Bournemouth based recruitment specialists, Jobshop UK, has advised people to think about jobs of the future, and arm themselves with those skills before embarking upon career paths for jobs which may no longer exist in a few years’ time.
With analysts, PwC, estimating that 10 million (30%) of jobs in the UK will be lost to automation within the next 15 years, it’s not just the usual factory and technology jobs which will be taken over by robots and artificial intelligence (AI).
Tracey Wood, director at Jobshop UK, explained: “Although recruitment is always about the ‘here and now,’ a future-focused mind-set is key to pre-empting future skills’ needs, driving innovation and harnessing new technology.
“Although some people are fearful of automation and of AI’s taking over millions of jobs, it is predicted that they will also create many more new roles than they take, and those jobs will be in more interesting fields and involve knowledge creation and innovation.
“As recruitment professionals, we have a huge amount of expertise to share with young people and can help build the bridge between education and work, so it is paramount that we focus on driving engagement by going into schools and colleges, building relationships, and simply being available for them to offer advice and guidance.
“Thinking outside the box is going to become a key skill for the future.
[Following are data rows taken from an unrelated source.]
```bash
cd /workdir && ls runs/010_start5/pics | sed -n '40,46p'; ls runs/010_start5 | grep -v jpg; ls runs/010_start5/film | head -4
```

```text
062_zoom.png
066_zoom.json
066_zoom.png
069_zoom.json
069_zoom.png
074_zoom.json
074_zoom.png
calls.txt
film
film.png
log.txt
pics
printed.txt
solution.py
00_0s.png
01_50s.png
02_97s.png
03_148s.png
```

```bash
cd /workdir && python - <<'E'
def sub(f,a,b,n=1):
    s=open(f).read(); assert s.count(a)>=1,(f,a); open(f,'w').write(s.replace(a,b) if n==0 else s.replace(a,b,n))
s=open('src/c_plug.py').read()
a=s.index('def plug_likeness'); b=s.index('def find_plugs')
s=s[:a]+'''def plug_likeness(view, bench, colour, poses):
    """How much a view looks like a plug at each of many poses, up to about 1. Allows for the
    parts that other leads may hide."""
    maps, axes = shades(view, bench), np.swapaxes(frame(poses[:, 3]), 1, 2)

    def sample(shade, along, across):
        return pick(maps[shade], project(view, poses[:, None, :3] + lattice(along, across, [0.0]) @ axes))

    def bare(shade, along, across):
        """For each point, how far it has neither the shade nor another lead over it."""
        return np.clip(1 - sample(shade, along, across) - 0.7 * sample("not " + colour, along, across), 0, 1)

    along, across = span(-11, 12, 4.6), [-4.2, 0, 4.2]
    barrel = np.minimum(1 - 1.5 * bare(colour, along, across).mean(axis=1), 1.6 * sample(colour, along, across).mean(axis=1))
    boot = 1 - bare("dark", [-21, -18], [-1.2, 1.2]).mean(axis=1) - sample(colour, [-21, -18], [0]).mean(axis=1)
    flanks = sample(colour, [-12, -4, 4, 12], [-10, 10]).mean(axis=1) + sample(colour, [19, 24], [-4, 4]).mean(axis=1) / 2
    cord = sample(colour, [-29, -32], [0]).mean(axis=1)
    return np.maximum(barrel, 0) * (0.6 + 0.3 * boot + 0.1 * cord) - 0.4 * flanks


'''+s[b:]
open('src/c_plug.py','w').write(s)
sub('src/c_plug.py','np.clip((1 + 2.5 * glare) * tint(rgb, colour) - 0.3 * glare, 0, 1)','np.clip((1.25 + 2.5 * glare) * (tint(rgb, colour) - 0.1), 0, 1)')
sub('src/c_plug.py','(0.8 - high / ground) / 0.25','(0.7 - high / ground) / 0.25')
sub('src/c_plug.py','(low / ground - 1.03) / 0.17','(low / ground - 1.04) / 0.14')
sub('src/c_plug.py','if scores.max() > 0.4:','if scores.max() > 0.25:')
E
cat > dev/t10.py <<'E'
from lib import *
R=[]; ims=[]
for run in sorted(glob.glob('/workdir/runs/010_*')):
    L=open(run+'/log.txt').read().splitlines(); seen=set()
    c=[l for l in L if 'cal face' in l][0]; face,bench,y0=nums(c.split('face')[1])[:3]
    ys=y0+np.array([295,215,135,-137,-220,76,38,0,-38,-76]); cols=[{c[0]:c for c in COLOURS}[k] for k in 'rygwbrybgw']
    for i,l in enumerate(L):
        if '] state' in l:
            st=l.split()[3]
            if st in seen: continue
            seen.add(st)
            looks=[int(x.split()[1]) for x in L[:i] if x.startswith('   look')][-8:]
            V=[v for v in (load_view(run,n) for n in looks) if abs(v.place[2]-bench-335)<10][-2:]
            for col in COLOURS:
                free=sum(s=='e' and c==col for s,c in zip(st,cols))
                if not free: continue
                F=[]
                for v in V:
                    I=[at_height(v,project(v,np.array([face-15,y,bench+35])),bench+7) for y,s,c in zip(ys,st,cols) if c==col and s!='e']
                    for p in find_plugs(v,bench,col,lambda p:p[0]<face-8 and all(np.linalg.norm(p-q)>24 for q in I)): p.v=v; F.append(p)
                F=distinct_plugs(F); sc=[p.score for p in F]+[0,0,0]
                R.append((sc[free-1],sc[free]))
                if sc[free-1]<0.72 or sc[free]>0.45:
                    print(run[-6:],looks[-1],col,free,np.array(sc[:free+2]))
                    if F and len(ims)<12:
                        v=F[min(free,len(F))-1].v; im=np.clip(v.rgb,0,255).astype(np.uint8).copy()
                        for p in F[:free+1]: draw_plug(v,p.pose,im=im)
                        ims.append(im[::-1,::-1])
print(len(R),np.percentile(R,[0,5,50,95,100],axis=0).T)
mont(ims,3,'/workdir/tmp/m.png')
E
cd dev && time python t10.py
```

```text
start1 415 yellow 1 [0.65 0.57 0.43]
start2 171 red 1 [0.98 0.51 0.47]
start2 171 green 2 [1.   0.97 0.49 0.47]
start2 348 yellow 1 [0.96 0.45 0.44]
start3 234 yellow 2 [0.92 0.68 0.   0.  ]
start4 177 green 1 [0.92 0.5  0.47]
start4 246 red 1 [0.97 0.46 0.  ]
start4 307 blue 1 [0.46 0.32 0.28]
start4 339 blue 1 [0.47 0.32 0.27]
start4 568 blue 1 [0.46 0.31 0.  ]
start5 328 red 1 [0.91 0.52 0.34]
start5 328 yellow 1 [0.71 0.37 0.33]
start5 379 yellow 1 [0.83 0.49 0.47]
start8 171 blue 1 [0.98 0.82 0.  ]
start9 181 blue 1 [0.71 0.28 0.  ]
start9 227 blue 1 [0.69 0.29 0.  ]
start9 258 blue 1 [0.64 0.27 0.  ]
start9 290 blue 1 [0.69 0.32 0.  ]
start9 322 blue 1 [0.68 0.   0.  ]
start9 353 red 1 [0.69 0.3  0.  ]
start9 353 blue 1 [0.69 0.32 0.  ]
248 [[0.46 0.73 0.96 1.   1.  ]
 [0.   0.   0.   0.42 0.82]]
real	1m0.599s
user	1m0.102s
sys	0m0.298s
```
Mental flexibility to be able to see the bigger picture and rearrange things in order to find solutions is a highly developable skill, which almost anyone can achieve with practice.
“In a world where technology is automating many of the jobs that currently exist, jobs which require critical thinking is another area which will see a boom. Employers will be seeking people who are able to analyse various situations quickly, consider multiple solutions, and make decisions using fly-through logic and reasoning.
“For those whose strengths lay in the creative sector, there’s more good news. Whilst robots may be better at calculations and diagnostics, creating original content and abstract thinking is a skill they are not so good at, so the more creative you are, the more job opportunities will be open to you in the future.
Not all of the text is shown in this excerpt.